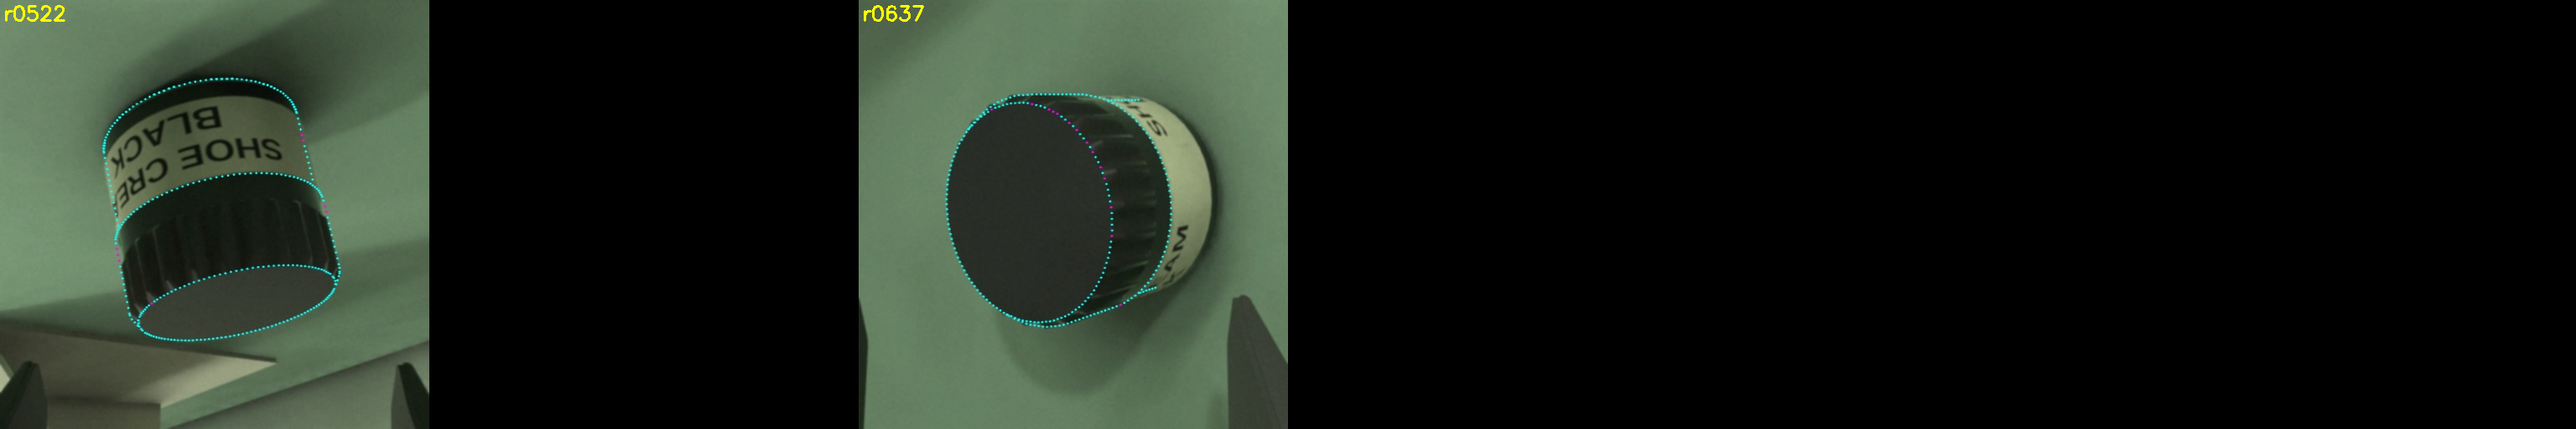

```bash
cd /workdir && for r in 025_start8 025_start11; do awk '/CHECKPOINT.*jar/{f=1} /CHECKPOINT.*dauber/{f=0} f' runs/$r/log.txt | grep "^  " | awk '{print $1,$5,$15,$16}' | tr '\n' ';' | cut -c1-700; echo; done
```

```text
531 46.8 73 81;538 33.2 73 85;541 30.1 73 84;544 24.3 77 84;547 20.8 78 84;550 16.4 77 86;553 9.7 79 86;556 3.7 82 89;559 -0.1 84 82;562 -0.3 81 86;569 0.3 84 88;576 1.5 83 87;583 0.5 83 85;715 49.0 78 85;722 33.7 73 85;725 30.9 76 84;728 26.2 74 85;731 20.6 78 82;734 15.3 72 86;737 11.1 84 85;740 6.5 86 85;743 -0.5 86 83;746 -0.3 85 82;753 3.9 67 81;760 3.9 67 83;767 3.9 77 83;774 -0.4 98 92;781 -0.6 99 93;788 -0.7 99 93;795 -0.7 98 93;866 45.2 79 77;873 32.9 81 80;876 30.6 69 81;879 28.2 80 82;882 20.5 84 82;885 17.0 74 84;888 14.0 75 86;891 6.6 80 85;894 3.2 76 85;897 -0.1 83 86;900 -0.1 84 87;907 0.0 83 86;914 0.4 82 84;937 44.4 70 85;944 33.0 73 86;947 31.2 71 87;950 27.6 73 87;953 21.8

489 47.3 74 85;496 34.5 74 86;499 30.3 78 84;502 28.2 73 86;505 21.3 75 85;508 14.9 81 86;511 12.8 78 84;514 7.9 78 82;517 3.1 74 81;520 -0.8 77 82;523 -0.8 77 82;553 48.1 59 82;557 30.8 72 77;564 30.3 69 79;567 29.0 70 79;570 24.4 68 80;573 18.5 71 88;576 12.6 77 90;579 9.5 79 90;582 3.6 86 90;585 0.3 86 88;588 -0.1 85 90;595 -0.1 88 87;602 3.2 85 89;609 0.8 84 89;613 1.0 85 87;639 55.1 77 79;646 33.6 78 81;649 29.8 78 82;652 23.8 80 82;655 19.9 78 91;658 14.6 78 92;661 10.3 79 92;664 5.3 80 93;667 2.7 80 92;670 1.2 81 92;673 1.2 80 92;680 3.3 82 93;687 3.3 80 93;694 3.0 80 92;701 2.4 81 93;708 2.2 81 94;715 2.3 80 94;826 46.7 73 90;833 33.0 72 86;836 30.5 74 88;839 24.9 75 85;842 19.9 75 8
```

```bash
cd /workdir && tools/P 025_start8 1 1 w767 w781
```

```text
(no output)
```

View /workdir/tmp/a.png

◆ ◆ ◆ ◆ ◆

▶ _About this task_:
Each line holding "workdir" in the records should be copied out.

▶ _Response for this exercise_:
cd /workdir && for r in 025_start8 025_start11; do awk '/CHECKPOINT.*jar/{f=1} /CHECKPOINT.*dauber/{f=0} f' runs/$r/log.txt | grep "^  " | awk '{print $1,$5,$15,$16}' | tr '\n' ';' | cut -c1-700; echo; done
cd /workdir && tools/P 025_start8 1 1 w767 w781
View /workdir/tmp/a.png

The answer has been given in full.